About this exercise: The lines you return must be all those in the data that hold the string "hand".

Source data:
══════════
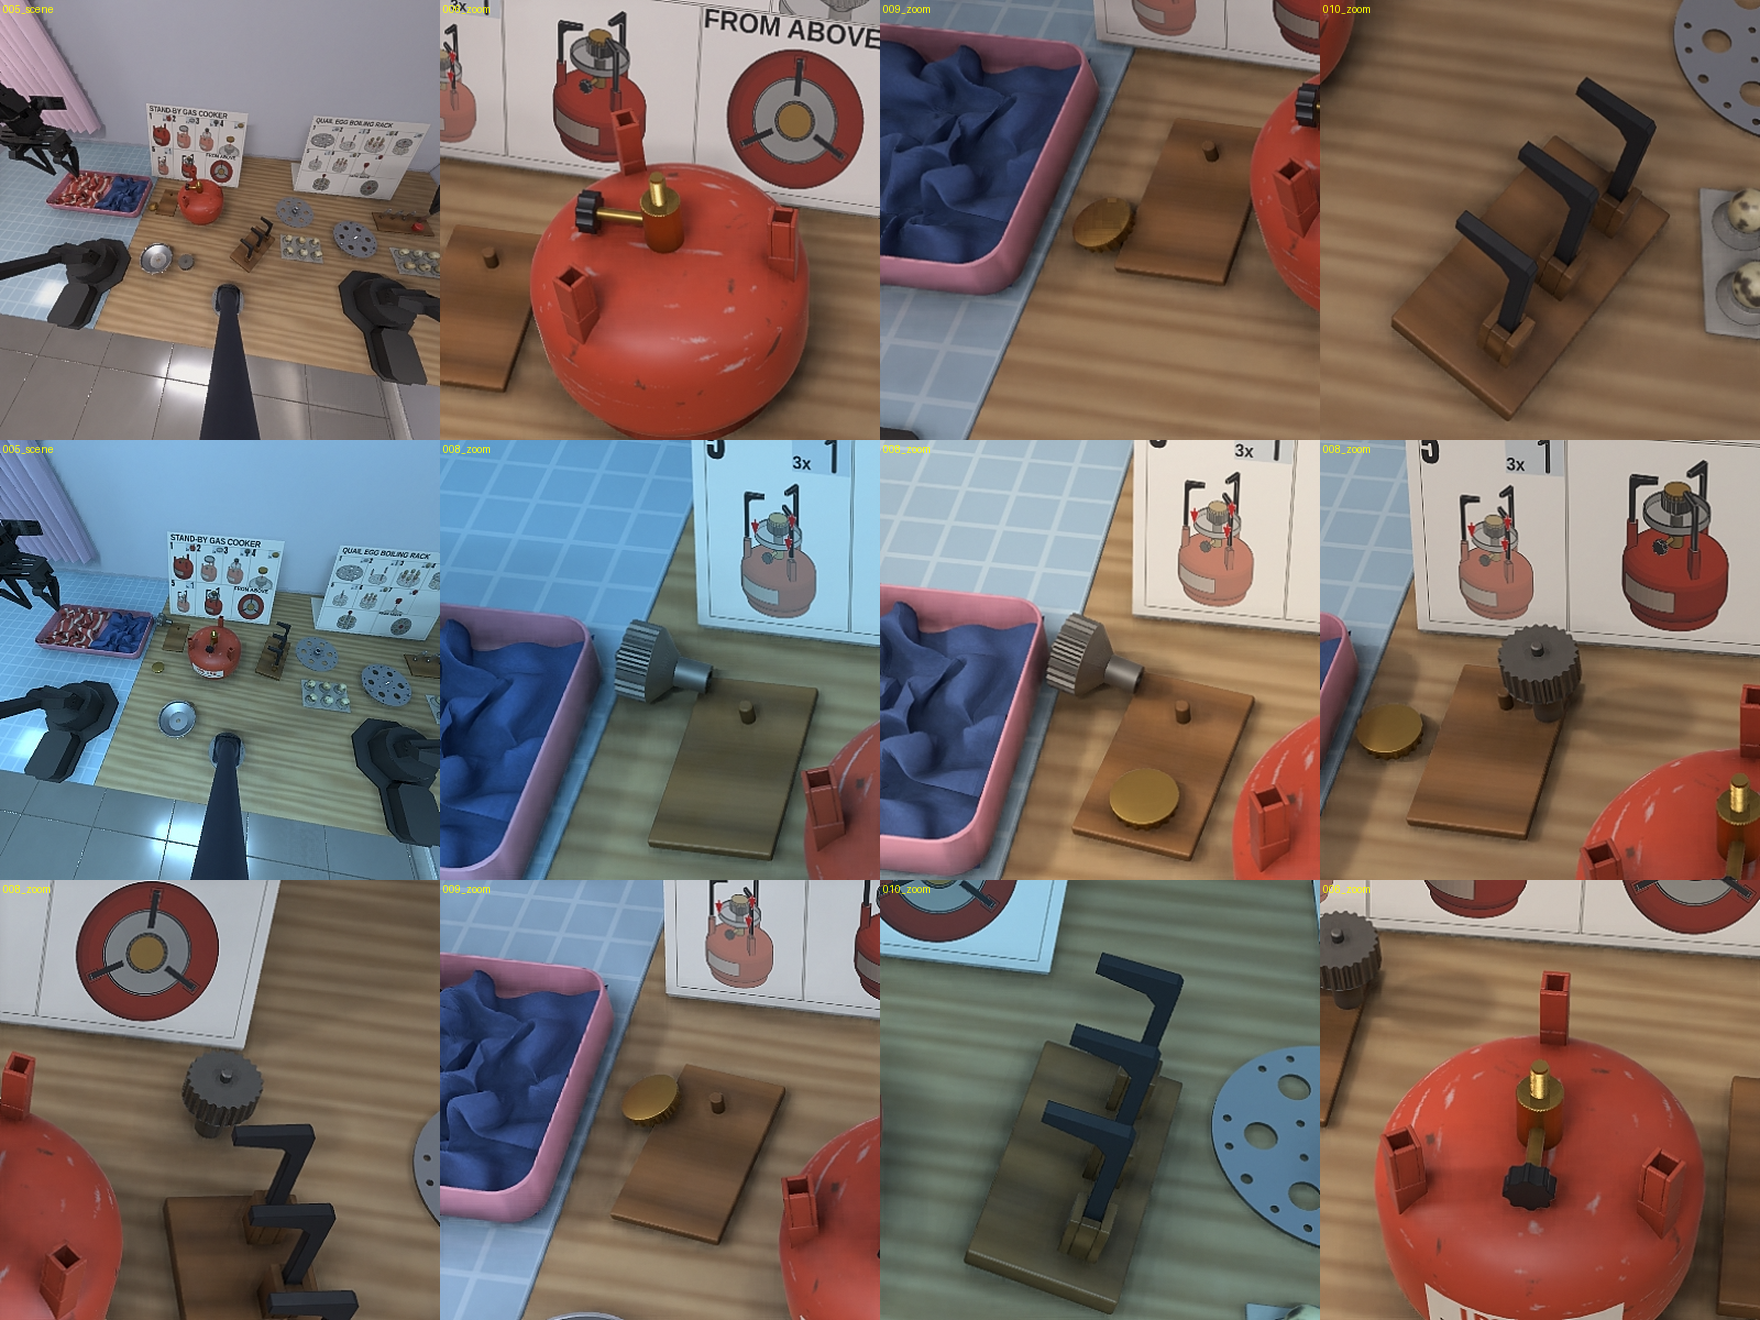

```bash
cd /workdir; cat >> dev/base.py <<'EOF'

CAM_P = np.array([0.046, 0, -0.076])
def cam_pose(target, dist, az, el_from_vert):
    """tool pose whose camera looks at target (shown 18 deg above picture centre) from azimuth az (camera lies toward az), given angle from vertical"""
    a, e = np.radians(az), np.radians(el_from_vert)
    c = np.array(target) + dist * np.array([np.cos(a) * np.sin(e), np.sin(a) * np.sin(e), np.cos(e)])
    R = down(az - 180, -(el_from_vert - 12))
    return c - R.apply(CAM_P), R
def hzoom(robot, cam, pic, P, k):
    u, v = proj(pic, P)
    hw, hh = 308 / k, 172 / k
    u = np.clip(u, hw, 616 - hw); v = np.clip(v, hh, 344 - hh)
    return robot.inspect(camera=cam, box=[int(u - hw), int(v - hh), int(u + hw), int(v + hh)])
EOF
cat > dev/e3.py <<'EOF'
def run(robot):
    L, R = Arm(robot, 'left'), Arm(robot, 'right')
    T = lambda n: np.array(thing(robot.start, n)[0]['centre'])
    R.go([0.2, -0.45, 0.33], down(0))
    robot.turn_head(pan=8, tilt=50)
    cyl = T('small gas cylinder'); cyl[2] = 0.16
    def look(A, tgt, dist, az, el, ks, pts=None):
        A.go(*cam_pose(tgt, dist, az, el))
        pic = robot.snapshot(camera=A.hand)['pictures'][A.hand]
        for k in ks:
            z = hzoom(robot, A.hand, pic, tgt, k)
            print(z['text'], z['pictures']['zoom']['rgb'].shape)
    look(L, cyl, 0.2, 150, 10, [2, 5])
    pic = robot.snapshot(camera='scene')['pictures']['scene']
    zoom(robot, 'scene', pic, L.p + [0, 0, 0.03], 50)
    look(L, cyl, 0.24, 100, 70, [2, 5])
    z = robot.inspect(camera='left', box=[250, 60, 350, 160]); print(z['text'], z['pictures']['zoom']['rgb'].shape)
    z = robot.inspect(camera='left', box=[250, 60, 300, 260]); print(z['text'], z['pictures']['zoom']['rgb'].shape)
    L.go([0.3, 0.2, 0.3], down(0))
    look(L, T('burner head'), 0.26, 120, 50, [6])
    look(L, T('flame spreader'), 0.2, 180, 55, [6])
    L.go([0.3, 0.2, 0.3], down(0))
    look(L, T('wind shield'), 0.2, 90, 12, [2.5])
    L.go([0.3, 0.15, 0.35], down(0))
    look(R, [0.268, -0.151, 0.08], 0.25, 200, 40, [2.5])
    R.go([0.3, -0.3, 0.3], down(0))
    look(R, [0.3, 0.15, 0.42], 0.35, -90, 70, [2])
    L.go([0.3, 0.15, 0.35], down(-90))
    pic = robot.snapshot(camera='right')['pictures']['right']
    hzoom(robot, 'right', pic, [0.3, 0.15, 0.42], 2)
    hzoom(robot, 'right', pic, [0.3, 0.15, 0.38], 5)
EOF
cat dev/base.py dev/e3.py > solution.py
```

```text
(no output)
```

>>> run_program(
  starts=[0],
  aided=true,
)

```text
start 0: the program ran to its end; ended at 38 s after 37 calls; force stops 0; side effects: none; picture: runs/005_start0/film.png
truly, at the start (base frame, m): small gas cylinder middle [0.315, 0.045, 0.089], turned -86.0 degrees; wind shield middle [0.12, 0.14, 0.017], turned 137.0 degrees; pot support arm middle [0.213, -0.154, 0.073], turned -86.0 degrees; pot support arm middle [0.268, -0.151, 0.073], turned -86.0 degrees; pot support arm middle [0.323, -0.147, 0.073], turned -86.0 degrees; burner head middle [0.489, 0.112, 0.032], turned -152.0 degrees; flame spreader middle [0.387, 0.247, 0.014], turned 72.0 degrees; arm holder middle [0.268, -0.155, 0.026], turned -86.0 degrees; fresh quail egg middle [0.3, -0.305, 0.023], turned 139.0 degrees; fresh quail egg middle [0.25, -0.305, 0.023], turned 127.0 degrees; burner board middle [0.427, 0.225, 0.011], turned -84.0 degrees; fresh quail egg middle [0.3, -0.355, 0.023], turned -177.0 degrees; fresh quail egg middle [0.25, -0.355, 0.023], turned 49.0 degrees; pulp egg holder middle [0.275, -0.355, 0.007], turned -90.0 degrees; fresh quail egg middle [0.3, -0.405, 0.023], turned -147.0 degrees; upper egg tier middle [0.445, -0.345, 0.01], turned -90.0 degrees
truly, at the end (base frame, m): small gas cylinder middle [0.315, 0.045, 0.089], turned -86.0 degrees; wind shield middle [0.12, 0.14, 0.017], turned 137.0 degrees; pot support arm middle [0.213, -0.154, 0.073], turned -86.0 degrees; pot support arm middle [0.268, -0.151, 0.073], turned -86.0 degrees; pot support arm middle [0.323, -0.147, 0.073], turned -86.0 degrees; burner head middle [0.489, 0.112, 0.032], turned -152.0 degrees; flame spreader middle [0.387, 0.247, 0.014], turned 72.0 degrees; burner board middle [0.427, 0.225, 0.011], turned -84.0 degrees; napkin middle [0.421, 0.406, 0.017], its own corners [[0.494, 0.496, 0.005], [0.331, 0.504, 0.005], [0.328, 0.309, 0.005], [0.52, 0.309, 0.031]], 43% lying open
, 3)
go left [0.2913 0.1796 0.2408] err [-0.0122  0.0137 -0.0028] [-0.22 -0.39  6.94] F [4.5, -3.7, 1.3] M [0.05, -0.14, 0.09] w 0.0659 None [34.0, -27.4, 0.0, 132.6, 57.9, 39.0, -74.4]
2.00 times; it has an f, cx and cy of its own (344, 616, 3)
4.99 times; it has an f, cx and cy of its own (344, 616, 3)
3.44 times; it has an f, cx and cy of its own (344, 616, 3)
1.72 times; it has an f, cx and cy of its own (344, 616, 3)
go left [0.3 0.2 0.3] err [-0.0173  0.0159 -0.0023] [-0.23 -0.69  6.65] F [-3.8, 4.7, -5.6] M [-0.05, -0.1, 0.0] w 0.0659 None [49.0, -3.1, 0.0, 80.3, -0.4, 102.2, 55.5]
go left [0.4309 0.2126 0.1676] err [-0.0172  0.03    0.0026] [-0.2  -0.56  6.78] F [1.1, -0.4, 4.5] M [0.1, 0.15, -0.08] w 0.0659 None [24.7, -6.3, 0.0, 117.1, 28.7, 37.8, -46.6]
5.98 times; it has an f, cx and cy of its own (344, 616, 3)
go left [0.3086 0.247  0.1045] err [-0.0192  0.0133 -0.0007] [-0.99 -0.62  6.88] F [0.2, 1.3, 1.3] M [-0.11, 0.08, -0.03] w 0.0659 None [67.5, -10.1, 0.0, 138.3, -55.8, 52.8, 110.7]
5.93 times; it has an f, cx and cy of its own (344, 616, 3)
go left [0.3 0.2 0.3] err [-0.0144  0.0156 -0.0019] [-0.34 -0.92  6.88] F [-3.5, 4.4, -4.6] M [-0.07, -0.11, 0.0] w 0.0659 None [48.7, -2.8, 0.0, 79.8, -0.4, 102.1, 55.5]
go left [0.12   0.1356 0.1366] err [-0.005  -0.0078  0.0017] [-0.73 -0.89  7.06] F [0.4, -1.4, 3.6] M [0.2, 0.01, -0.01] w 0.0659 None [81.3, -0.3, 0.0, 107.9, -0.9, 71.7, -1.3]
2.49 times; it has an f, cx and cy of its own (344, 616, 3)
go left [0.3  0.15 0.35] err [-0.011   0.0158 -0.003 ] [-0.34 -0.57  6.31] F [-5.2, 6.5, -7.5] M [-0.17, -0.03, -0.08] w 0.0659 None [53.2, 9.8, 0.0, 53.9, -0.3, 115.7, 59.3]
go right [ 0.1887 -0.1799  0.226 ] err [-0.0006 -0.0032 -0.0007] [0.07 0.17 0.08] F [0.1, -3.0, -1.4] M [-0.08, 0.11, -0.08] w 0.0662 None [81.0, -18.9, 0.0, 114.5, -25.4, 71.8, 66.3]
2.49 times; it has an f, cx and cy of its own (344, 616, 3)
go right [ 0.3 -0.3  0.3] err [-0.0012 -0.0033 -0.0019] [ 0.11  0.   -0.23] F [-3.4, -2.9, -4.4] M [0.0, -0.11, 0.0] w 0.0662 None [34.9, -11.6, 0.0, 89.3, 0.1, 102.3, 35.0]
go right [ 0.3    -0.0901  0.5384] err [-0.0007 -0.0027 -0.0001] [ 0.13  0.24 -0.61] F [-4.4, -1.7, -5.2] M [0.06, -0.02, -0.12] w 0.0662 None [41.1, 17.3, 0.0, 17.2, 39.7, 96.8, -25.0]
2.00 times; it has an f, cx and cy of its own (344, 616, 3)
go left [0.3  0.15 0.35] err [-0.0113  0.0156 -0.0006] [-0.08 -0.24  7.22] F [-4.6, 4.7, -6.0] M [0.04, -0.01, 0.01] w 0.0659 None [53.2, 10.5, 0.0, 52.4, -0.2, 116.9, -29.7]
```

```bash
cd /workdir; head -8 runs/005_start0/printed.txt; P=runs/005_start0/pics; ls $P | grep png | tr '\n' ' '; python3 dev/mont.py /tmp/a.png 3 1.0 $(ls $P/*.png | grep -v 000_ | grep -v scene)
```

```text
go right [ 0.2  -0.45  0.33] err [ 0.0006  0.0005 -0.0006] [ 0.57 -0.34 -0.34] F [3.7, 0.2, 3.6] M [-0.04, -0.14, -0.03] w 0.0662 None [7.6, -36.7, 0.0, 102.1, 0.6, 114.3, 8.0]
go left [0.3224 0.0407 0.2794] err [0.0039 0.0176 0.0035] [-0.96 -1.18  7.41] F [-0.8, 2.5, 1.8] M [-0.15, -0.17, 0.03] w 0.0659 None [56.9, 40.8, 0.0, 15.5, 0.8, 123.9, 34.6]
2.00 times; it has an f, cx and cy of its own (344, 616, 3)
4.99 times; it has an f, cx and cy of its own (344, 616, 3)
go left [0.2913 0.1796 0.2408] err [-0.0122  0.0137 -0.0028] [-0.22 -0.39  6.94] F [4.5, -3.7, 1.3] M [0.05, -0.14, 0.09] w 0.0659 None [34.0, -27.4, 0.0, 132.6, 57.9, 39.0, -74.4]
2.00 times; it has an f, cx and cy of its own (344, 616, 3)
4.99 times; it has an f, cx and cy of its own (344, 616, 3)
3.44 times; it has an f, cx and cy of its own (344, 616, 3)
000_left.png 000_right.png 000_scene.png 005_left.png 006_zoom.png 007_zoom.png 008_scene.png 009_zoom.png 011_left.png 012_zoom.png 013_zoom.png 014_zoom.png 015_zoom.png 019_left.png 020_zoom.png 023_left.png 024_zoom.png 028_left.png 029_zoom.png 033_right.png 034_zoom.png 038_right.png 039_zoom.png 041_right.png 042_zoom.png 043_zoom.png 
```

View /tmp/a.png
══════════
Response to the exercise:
        pic = robot.snapshot(camera=A.hand)['pictures'][A.hand]
            z = hzoom(robot, A.hand, pic, tgt, k)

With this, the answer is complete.